Navarro Pedro J, Fernández Carlos, Borraz Raúl, Alonso Diego
División de Sistemas en Ingeniería Electrónica (DSIE), Universidad Politécnica de Cartagena, Campus Muralla del Mar, s/n, Cartagena 30202, Spain.
Sensors (Basel). 2016 Dec 23;17(1):18. doi: 10.3390/s17010018.

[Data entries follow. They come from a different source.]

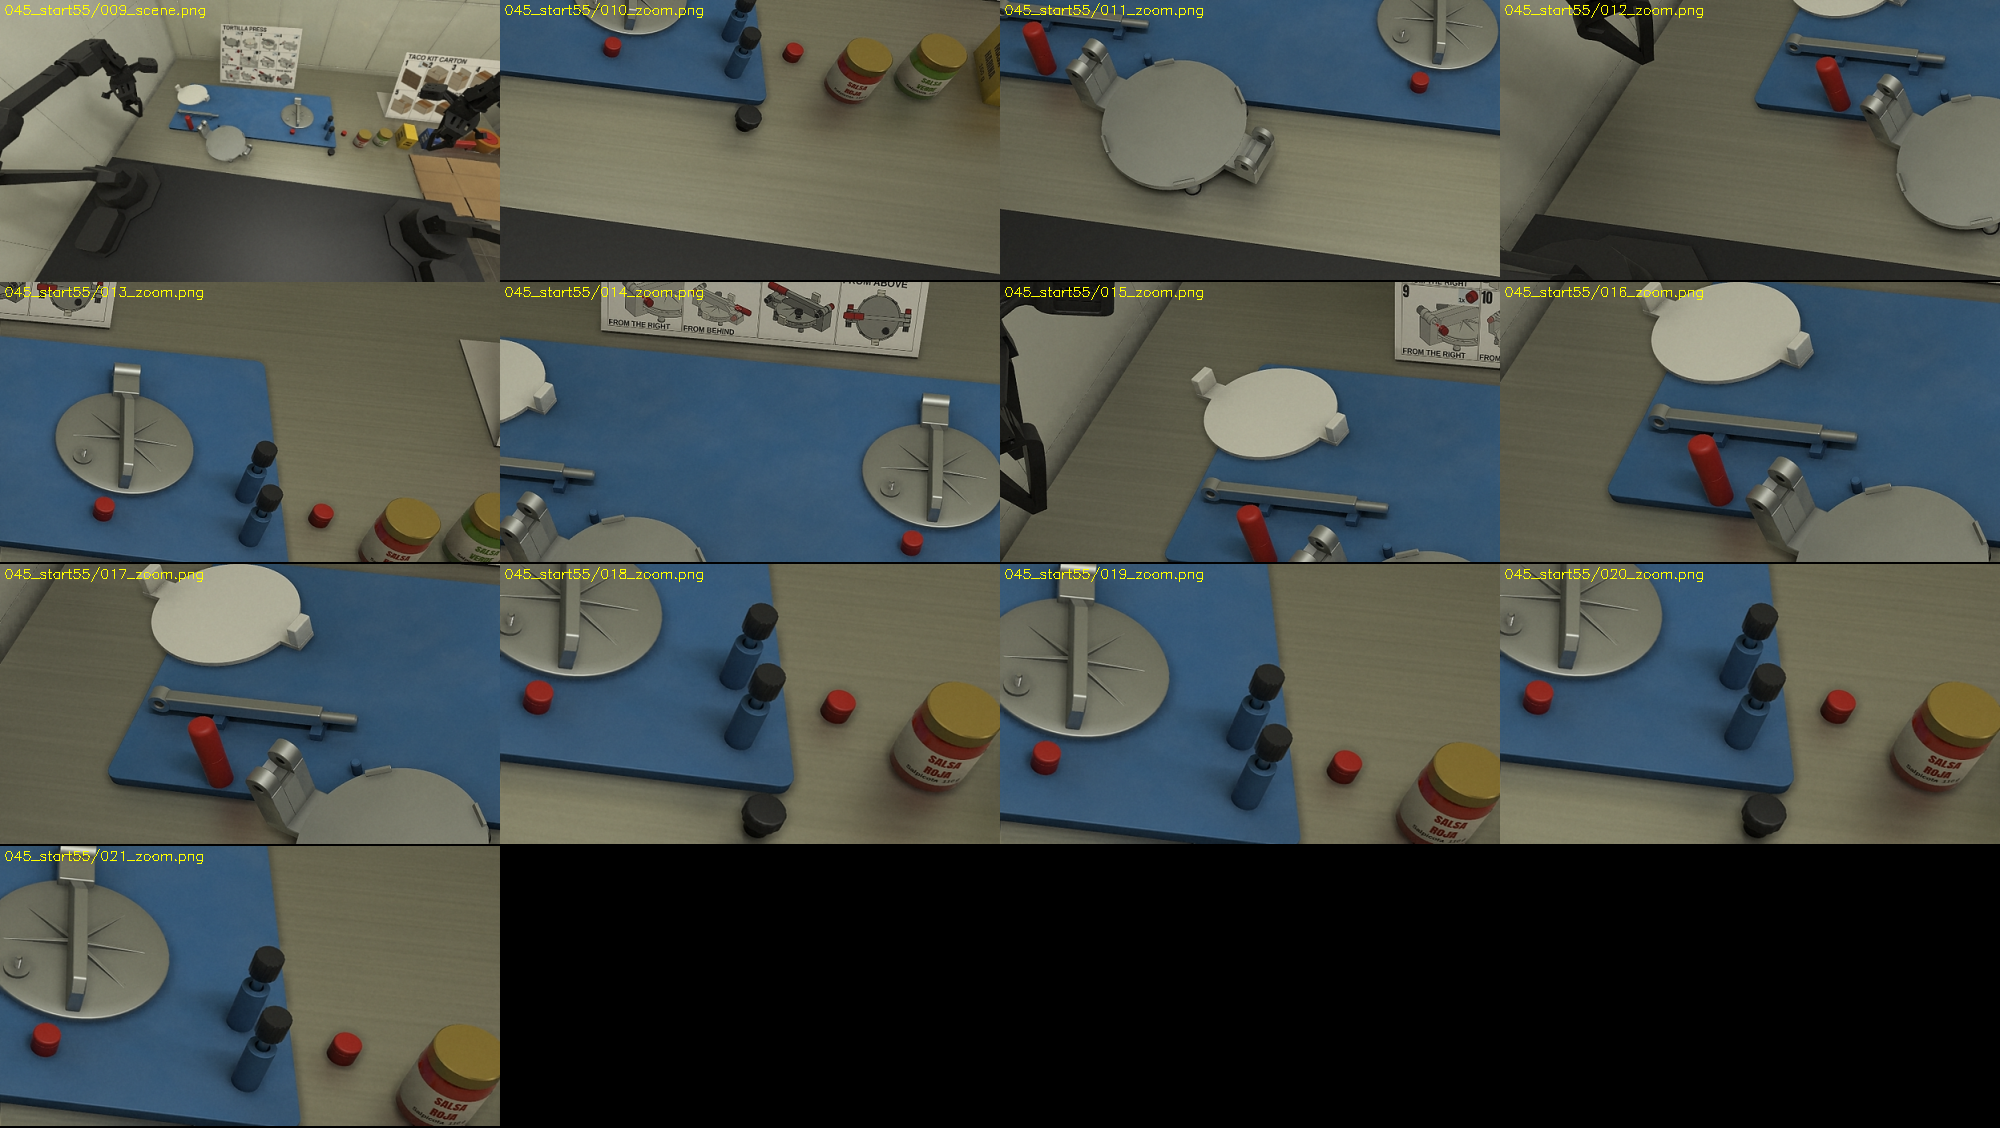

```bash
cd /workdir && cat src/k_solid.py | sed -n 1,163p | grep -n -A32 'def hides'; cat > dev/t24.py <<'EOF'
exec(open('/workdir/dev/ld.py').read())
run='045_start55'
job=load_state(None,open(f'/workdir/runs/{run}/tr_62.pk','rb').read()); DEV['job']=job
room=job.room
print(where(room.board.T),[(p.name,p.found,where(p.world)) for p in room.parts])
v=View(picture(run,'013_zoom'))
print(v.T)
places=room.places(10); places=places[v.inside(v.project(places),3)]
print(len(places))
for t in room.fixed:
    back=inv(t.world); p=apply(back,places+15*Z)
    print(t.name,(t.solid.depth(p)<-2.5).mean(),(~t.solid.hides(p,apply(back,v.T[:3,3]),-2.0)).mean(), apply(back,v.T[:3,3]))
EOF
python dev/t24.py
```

This article describes an automated sensor-based system to detect pedestrians in an autonomous vehicle application. Although the vehicle is equipped with a broad set of sensors, the article focuses on the processing of the information generated by a Velodyne HDL-64E LIDAR sensor. The cloud of points generated by the sensor (more than 1 million points per revolution) is processed to detect pedestrians, by selecting cubic shapes and applying machine vision and machine learning algorithms to the XY, XZ, and YZ projections of the points contained in the cube. The work relates an exhaustive analysis of the performance of three different machine learning algorithms: k-Nearest Neighbours (kNN), Naïve Bayes classifier (NBC), and Support Vector Machine (SVM). These algorithms have been trained with 1931 samples. The final performance of the method, measured a real traffic scenery, which contained 16 pedestrians and 469 samples of non-pedestrians, shows sensitivity (81.2%), accuracy (96.2%) and specificity (96.8%).
本文介绍了一种基于传感器的自动化系统,用于在自动驾驶车辆应用中检测行人。尽管车辆配备了一系列广泛的传感器,但本文重点关注由Velodyne HDL - 64E激光雷达传感器生成的信息处理。通过选择立方体形状,并对立方体中包含的点在XY、XZ和YZ平面的投影应用机器视觉和机器学习算法,对传感器生成的点云(每旋转超过100万个点)进行处理以检测行人。这项工作对三种不同的机器学习算法进行了详尽的性能分析:k近邻算法(kNN)、朴素贝叶斯分类器(NBC)和支持向量机(SVM)。这些算法已使用1931个样本进行训练。该方法在包含16名行人及469个非行人样本的真实交通场景中进行测量的最终性能显示,其灵敏度为81.2%,准确率为96.2%,特异性为96.8%。